Senolytic compounds are those that selectively destroy senescent cells. As the accumulation of senescent cells is one of the root causes of aging, and senescent cells contribute directly to many specific age-related diseases, there is some interest in the development of effective senolytics. As is the case for any field of medical development, however, there are as many marginal and possible senolytic drugs as there are useful and proven senolytic drugs. The size of effect, the nature of the side-effects, and the quality of the evidence all matter greatly - indeed, this is the whole of the point when looking at whether a particular compound is viable or not.
The researchers here report on a few of the marginals and the possibles, compared against navitoclax, and observed no useful effect in a cell study. This is useful confirmatory work, even through the outcome is to be expected based on past evidence, particularly for quercetin. That said, it is important to note that different types of senescent cell have been shown to have quite different degrees of vulnerability to various classes of senolytic. It isn't quite as straightforward as failure in one cell type disqualifying a potential senolytic completely, but more a consideration of the balance of evidence from multiple studies.

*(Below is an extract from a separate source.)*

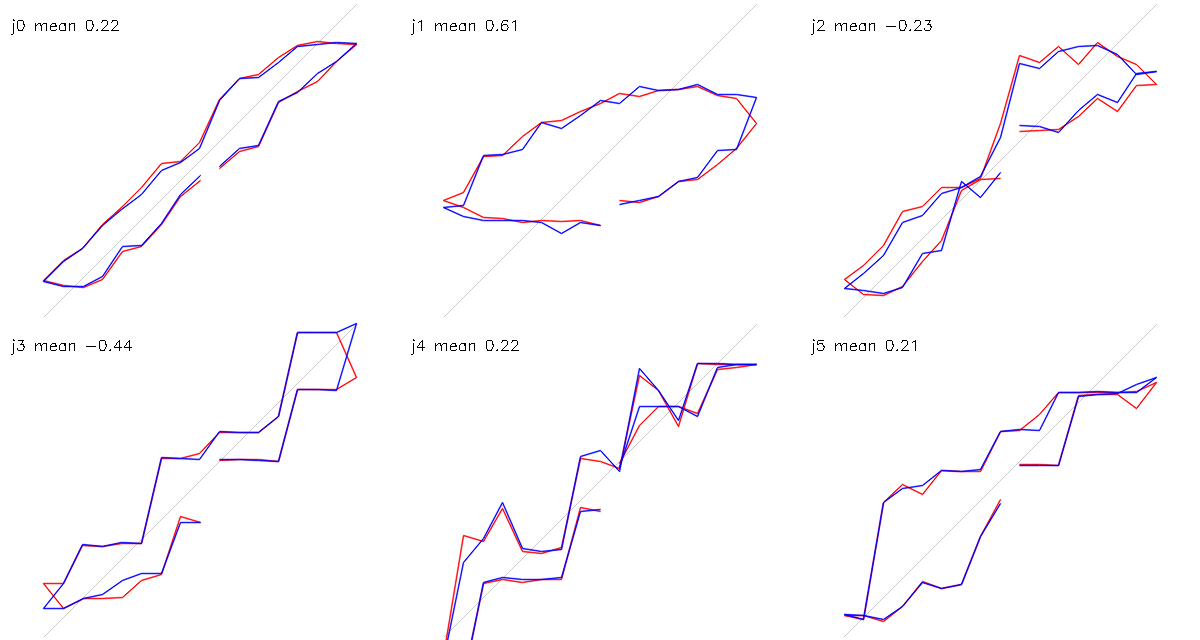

Senolytic drugs hold the perspective to specifically target senescent cells and thereby to rejuvenate tissues or organisms. Several compounds have been suggested to possess senolytic effects, including navitoclax (ABT-263), quercetin, danazol, and nicotinamide riboside. ABT-263 inhibits BCL-2 protein family members, which are crucial regulators of the apoptosis pathway. ABT-263 was shown to deplete senescent cells of human umbilical vein epithelial cells (HUVECs), fibroblasts, but not human primary pre-adipocytes. Danazol is a synthetic androgen with telomere elongating capacity, which has been used to target accelerated telomere attrition - a hallmark of aging and senescence. Quercetin is a proteasome activator with anti-oxidant properties that triggers apoptosis via the BCL-2 pathway. Nicotinamide riboside increases levels of nicotinamide adenine dinucleotide (NAD+). Aged mice supplemented with nicotinamide riboside revealed increased lifespan and rejuvenated muscle stem cells.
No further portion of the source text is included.